Итак, я прошу вас изложить свои истории о сортирах, памятуя о том, что мы рассматриваем это явление в социокультурном, а если не кривить душой – то и в историческом аспекте, и потому попрошу воздержаться от ненужных деталей излишнего натурализма, подробно излагая интересующую нас всех суть!

Слова просит член клуба Энди R.B. Председатель удовлетворяет просьбу и требует объявить название рассказа. Слово предоставляется Энди R.B.

РАССКАЗ О ТОМ, КАК МОЛОДОЙ ЗАМПОЛИТ РОТЫ СТ. Л-Т ПЕВЧЕНКО ЕДВА НЕ ПОГУБИЛ СВОЮ КАРЬЕРУ ПО ПРИЧИНЕ СВОЕЙ НЕУЕМНОЙ ЩЕДРОСТИ.

История эта произошла на моих глазах в 1987 году. Это время было зарей второй русской демократии. Рассказ мой кажется мне историчным в какой-то степени – надеюсь, вы не примете мои слова за преувеличение.

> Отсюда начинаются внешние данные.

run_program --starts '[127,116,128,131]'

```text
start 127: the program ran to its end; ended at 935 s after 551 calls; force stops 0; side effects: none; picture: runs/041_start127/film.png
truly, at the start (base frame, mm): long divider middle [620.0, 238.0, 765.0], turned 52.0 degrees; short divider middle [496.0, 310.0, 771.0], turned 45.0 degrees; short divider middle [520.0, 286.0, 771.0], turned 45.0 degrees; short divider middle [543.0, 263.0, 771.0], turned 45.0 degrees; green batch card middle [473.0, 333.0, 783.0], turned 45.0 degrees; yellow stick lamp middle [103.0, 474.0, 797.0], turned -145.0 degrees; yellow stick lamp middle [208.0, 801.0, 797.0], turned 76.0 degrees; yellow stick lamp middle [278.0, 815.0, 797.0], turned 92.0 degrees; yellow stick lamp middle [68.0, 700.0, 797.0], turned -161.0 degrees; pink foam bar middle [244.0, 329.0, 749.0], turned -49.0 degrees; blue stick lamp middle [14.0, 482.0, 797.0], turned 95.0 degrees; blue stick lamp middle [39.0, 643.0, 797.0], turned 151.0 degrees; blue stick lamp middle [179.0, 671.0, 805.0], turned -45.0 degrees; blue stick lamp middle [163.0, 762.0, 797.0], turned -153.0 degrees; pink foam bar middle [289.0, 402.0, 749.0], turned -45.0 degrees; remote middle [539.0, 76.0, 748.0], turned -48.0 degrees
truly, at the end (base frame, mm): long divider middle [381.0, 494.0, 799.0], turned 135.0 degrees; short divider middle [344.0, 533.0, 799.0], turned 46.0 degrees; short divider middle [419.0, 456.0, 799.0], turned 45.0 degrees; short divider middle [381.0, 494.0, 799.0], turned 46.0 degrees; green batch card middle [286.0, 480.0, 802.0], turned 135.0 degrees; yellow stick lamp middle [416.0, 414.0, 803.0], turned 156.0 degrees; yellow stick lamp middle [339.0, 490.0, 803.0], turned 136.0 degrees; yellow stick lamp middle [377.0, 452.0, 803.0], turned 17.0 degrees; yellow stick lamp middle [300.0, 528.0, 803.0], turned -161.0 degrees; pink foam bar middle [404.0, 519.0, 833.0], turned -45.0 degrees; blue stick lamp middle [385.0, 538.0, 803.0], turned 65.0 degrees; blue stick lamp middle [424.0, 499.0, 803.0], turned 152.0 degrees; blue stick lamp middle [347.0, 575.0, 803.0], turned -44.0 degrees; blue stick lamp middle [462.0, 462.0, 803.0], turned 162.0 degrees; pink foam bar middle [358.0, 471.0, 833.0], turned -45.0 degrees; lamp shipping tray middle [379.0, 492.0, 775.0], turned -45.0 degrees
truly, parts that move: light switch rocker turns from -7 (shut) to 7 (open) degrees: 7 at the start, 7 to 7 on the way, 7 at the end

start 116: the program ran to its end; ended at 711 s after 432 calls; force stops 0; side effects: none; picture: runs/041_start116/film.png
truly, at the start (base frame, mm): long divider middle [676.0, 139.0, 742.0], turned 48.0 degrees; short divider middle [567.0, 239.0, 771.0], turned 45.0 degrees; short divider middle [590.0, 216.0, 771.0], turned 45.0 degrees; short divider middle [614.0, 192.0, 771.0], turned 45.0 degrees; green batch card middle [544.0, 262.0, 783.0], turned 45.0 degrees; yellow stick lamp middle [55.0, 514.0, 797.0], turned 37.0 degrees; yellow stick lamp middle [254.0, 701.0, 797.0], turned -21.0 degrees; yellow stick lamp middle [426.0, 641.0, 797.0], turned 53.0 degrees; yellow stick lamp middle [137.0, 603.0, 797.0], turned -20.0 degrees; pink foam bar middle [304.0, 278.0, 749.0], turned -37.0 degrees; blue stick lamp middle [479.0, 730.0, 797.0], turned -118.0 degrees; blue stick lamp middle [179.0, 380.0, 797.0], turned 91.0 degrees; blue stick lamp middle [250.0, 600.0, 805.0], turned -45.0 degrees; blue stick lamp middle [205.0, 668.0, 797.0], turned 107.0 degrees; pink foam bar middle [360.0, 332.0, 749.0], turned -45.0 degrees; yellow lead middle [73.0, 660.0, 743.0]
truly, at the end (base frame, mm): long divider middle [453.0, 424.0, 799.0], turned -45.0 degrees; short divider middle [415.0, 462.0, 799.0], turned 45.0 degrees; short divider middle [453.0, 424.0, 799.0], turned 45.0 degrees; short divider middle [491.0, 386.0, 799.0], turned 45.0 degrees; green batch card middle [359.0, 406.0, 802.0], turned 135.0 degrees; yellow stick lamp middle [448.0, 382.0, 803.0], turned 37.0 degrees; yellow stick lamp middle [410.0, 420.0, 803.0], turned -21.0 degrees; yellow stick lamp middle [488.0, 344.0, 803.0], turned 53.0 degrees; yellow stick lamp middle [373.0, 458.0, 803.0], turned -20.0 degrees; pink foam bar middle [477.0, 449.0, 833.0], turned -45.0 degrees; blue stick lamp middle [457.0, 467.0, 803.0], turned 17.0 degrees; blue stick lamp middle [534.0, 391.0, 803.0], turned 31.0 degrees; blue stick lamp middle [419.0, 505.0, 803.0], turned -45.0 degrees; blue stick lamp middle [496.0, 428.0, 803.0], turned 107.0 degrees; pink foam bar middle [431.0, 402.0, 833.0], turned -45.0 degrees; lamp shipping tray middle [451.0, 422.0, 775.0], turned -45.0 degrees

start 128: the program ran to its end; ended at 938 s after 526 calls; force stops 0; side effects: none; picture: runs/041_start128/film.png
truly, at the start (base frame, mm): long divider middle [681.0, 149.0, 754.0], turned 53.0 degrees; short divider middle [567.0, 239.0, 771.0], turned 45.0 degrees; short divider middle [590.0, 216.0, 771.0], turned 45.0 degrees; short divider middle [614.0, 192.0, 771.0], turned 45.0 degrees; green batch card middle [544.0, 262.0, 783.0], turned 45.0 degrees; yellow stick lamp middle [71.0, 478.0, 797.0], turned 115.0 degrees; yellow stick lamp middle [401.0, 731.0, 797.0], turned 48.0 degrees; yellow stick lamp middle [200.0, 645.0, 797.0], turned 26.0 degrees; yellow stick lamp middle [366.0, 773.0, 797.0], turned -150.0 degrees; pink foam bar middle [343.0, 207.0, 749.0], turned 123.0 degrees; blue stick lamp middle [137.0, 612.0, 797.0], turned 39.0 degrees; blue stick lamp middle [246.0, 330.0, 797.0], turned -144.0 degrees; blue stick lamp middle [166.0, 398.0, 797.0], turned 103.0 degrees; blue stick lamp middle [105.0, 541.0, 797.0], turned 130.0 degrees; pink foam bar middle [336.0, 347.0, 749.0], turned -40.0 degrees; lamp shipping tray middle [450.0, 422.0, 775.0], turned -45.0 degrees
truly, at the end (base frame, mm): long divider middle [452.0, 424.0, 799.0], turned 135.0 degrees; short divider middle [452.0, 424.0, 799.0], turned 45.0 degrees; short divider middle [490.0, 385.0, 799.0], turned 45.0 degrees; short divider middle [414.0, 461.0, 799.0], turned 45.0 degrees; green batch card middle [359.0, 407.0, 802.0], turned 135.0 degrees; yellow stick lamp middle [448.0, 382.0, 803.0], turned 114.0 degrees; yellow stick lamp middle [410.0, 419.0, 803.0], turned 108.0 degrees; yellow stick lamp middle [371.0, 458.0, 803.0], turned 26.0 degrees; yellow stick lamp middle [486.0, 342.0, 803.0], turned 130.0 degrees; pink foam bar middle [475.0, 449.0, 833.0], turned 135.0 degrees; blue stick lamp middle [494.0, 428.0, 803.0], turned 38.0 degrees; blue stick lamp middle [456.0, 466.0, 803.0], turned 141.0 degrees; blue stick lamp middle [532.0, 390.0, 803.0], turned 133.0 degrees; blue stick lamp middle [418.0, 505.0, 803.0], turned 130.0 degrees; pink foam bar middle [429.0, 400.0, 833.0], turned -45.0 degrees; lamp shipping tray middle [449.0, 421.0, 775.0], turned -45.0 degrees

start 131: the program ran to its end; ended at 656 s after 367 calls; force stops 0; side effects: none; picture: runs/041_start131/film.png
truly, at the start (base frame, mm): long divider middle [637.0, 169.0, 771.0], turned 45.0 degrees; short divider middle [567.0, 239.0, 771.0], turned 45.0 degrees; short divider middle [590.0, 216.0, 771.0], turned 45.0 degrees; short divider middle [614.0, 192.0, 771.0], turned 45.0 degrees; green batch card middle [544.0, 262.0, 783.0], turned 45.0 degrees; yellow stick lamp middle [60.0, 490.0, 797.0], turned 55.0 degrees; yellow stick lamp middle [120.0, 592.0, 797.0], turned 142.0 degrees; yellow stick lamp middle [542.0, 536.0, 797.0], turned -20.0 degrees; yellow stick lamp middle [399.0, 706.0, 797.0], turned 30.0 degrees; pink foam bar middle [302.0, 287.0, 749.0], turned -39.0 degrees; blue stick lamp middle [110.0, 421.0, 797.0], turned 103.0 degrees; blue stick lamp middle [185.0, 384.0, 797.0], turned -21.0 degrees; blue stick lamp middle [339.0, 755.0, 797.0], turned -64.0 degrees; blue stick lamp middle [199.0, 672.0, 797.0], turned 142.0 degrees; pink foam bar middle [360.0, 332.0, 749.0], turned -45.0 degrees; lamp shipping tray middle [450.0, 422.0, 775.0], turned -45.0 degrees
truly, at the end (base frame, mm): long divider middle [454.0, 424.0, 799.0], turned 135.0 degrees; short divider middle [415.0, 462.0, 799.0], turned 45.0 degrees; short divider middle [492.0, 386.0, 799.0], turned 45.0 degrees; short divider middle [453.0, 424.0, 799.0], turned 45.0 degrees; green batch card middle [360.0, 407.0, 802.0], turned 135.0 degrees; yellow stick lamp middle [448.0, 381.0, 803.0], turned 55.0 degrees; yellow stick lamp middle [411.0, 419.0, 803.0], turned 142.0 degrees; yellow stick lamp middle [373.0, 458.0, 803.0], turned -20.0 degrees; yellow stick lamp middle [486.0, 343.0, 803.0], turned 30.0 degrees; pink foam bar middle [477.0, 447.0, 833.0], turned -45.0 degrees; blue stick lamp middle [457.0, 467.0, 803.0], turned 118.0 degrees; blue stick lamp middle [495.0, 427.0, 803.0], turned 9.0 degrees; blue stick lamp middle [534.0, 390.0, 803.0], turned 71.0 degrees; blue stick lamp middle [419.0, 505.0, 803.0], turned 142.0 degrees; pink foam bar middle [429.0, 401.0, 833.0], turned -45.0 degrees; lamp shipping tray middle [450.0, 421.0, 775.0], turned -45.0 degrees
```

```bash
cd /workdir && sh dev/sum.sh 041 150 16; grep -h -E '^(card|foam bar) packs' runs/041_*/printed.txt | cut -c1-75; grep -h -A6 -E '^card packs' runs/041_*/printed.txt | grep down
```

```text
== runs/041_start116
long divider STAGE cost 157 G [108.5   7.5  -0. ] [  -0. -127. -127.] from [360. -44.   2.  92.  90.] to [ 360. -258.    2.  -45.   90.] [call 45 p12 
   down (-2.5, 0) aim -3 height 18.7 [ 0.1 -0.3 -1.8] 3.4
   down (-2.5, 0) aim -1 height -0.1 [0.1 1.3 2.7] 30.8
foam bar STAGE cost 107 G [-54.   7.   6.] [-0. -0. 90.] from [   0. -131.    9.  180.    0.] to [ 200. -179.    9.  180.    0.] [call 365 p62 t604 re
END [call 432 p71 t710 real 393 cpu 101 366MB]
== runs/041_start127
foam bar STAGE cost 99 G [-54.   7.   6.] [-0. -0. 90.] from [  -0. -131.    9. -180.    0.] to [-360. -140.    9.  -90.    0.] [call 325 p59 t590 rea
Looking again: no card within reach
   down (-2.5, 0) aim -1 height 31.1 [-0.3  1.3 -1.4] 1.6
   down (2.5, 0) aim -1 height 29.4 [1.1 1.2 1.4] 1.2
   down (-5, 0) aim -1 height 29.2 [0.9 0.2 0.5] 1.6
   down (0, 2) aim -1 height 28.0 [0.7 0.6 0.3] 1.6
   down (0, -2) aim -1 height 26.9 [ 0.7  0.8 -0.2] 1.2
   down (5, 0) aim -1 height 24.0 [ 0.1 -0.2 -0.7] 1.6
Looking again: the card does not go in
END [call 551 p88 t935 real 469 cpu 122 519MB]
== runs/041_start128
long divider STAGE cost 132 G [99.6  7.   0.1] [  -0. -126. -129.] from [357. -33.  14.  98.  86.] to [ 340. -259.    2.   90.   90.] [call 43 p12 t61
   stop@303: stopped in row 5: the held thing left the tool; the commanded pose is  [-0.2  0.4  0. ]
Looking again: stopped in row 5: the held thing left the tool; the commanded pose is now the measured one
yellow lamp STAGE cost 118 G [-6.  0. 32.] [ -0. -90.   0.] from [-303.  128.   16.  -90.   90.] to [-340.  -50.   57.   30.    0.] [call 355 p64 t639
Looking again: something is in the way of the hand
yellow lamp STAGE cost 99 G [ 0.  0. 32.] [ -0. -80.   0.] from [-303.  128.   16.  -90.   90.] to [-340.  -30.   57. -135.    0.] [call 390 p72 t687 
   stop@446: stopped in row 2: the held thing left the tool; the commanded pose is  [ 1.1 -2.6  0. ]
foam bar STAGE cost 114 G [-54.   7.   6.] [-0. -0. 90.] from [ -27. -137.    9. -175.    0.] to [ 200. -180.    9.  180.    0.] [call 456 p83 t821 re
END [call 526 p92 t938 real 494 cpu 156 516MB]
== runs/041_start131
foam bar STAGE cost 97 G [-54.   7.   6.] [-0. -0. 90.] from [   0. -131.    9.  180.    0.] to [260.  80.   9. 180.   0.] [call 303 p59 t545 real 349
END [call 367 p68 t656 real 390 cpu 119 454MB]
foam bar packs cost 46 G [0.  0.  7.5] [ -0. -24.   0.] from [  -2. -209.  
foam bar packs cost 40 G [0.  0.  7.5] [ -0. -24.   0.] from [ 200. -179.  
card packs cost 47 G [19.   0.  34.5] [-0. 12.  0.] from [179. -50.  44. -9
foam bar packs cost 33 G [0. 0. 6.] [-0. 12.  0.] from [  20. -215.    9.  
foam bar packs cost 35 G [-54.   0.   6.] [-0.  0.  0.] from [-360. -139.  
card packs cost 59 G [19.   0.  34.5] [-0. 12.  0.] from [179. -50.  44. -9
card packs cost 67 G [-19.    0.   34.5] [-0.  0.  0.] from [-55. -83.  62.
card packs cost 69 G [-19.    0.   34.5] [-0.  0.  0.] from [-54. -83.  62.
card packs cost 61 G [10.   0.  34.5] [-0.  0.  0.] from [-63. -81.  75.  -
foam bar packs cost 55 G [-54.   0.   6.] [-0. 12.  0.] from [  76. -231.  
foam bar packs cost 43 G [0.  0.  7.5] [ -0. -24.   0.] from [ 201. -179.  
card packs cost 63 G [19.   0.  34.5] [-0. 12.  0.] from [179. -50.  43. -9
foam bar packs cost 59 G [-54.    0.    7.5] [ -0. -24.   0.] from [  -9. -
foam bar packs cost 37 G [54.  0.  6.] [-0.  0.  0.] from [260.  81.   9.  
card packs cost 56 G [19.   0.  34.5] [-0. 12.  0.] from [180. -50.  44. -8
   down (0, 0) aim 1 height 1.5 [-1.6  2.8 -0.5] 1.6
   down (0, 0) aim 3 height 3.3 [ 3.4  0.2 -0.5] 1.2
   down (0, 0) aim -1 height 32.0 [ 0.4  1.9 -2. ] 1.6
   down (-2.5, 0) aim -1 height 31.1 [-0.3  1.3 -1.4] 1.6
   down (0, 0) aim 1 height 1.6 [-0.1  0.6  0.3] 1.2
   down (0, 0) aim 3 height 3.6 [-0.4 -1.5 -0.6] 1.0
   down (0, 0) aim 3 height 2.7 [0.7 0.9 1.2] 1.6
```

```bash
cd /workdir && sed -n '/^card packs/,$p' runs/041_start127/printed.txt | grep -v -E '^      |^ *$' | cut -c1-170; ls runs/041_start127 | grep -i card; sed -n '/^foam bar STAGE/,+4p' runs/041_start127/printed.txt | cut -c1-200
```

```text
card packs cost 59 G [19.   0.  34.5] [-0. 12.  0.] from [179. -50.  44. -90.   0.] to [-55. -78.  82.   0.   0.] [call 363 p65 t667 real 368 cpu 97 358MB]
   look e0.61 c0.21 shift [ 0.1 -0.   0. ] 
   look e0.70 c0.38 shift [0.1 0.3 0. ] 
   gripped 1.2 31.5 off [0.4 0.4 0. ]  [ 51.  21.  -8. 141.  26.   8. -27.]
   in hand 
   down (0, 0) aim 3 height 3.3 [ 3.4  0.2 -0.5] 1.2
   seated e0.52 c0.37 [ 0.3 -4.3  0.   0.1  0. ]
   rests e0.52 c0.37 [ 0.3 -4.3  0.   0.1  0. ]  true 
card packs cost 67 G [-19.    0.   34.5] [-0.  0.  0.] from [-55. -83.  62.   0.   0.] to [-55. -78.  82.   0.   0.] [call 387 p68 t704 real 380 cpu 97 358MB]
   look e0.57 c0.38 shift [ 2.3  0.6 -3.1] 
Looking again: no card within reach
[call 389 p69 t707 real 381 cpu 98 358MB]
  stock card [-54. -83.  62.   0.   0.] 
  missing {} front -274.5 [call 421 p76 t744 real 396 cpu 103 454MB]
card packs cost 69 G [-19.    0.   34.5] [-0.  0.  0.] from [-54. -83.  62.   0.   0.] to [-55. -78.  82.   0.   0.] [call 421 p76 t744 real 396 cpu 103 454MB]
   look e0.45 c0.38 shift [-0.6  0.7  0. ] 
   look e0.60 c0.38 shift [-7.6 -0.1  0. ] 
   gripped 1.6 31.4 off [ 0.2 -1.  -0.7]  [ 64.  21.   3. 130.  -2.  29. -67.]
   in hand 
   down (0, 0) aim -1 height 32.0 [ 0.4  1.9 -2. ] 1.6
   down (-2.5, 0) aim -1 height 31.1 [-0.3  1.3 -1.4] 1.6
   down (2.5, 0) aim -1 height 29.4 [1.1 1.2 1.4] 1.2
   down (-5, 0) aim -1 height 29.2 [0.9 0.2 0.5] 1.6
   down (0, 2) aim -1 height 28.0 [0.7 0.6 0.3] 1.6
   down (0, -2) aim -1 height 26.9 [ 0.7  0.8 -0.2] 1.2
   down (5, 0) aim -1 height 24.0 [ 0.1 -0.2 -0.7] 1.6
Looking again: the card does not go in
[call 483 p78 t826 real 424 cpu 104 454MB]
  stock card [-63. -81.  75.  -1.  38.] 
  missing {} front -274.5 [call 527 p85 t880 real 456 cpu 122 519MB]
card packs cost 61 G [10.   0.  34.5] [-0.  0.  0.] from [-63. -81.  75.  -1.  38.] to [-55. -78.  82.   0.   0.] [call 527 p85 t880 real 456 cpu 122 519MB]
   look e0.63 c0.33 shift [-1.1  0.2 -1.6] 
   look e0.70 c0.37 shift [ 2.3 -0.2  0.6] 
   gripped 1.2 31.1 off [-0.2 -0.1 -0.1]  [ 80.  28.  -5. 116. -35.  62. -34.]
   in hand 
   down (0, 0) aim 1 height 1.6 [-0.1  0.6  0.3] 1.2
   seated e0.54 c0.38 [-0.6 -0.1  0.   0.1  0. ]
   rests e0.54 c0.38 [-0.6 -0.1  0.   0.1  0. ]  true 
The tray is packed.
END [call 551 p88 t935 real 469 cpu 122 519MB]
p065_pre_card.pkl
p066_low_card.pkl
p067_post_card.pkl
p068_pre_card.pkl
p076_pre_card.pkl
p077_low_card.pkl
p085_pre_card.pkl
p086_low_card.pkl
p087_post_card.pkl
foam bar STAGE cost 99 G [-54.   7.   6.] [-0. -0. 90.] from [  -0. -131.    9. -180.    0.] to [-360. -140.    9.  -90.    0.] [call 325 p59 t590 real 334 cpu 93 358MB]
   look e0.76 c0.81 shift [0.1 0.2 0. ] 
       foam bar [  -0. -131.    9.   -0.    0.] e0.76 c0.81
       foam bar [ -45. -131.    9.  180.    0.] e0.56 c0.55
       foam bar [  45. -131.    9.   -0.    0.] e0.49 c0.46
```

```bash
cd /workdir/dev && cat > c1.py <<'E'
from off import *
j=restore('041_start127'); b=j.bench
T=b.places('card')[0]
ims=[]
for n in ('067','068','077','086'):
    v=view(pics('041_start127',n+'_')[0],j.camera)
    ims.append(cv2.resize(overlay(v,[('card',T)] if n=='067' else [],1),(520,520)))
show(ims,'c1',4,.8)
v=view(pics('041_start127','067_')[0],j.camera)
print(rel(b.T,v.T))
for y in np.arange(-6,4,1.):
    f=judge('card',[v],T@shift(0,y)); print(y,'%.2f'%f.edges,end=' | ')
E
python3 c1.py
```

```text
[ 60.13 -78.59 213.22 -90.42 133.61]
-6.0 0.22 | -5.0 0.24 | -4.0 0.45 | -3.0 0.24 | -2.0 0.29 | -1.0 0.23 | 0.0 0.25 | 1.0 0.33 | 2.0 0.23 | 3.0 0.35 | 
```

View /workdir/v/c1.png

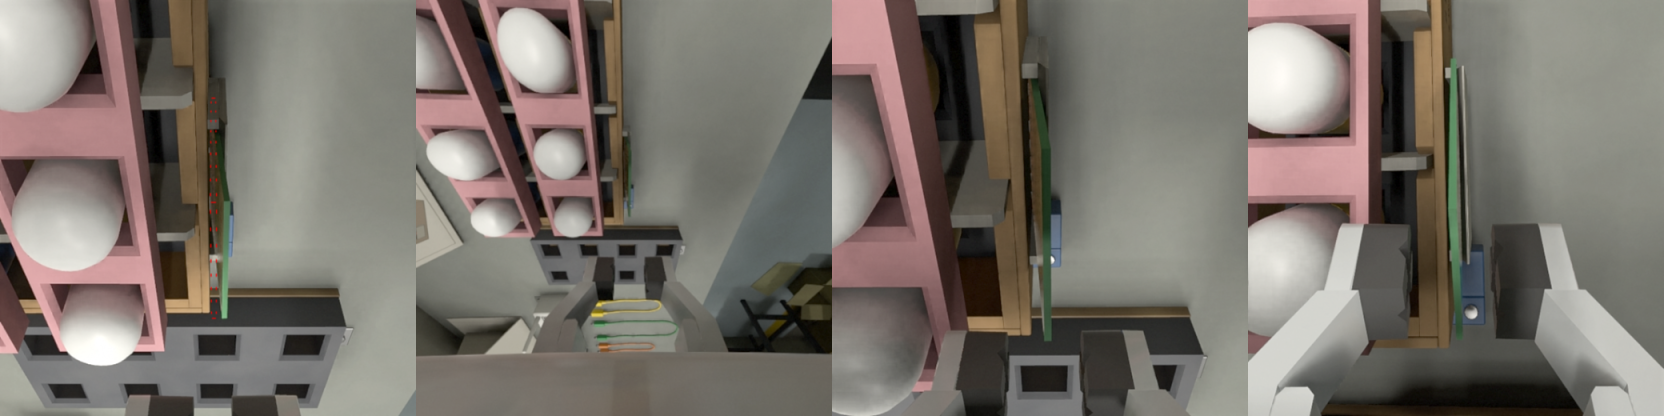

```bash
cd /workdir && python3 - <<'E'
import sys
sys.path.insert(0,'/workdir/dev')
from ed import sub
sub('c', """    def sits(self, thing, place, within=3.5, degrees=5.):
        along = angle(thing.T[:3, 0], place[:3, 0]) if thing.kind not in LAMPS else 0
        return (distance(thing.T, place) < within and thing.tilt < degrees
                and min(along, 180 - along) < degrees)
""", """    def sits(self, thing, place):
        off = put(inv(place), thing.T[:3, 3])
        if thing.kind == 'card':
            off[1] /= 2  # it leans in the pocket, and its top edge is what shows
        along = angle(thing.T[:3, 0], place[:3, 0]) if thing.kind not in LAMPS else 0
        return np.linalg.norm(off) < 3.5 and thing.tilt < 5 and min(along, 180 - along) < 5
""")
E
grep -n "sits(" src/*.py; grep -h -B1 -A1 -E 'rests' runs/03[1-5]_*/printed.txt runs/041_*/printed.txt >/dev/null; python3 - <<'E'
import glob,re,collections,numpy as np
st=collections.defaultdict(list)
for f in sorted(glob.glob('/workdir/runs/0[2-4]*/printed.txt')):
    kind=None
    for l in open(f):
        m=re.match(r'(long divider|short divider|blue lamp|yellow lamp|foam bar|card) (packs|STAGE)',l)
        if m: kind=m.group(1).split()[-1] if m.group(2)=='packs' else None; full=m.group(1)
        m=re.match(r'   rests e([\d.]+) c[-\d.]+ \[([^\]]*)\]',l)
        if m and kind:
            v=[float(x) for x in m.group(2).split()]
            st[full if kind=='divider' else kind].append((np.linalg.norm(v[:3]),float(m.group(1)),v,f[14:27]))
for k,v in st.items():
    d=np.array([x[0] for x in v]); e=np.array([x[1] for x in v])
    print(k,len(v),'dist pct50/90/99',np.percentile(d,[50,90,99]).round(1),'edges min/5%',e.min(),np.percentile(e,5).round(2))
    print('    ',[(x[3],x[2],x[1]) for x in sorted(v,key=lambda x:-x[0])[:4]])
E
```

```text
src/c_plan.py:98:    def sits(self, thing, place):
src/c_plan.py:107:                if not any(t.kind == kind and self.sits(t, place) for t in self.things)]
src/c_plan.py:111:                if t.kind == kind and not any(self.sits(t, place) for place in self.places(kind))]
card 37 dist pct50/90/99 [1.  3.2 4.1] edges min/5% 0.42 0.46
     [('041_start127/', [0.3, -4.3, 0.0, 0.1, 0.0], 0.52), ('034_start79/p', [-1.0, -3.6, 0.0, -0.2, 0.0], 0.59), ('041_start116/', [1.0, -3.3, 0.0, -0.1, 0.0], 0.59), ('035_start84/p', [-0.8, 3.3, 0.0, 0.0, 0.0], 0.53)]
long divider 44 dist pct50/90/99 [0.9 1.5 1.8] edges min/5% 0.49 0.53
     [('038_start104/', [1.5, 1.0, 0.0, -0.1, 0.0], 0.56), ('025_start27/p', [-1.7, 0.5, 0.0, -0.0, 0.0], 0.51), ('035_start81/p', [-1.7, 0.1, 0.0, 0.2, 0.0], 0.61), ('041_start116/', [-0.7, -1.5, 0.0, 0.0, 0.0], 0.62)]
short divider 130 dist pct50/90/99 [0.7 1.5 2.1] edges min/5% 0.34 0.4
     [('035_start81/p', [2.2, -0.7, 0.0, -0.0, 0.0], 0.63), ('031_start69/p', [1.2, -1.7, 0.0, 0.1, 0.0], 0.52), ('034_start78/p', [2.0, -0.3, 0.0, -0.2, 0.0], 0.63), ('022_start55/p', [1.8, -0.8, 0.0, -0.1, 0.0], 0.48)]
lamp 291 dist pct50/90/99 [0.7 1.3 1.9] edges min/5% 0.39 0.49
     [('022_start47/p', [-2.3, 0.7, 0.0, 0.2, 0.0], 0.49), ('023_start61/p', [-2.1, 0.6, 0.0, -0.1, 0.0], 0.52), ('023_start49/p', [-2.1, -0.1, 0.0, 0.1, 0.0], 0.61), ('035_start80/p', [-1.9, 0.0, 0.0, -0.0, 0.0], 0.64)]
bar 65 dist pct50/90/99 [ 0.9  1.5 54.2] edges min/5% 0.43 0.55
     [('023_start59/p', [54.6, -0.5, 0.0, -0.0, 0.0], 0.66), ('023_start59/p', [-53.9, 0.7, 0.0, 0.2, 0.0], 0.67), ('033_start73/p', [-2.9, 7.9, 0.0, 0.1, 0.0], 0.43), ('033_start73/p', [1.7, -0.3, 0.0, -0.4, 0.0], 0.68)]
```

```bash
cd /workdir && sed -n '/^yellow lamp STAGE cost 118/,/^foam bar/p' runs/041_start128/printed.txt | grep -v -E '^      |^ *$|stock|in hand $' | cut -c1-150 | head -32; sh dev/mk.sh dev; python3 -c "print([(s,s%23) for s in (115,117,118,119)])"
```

Начну я просто, но со вкусом, в традициях нашей литературы. Итак,

...в нашем полку развлечения были редки. Жизнь русского солдата известна и непритязательна. А командир наш, рожден был он хватом или нет, но о чистоте казарм заботился рьяно, и в один прекрасный, по его собственному мнению, день, приказал закрыть курилки и запретил курение в летнее время на всей территории части, кроме полкового сортира.

Примерно в то же время прибыл к нам для прохождения службы молодой замполит, старший лейтенант Певченко, и был определен в третью роту второго батальона, то есть к нам.

Телевизора мы не смотрели – разве что в обязательном порядке, "Служу Советскому Союзу!" по воскресеньям, а эта передача не менялась никогда до своего конца. Новости в газетах выглядели более чем удивительно. Свежий человек, воочию видевший перемены в большом городе, был занятной диковиной. Тем более – замполит. Человек, призванный олицетворять.

Старший лейтенант Певченко олицетворял. И олицетворял он происходящее отчасти в силу того, что перемены эти там, откуда он прибыл, носили более ощутимый характер, отчасти потому, что хотел того сам. Как и всякий неглупый человек, находящийся на руководящей должности, он стремился в разумных пределах сократить дистанцию между собой и своими подчиненными, но по молодости и из-за отсутствия опыта частенько терял ощущение разумности этих пределов. Однако, понимая значение своевременного сбора точной информации о психологическом климате во вверенном ему коллективе, он верно выбрал ряд приоритетных направлений, последовал в одном из них – и пришел в солдатский полковой сортир.

Там к нему приставали с лукавыми расспросами, безбожно расстреливали у бедняги половину сигарет, но он мудро счел это необходимостью, и с готовностью пошел на эту жертву. Щедрость-то едва его и не погубила.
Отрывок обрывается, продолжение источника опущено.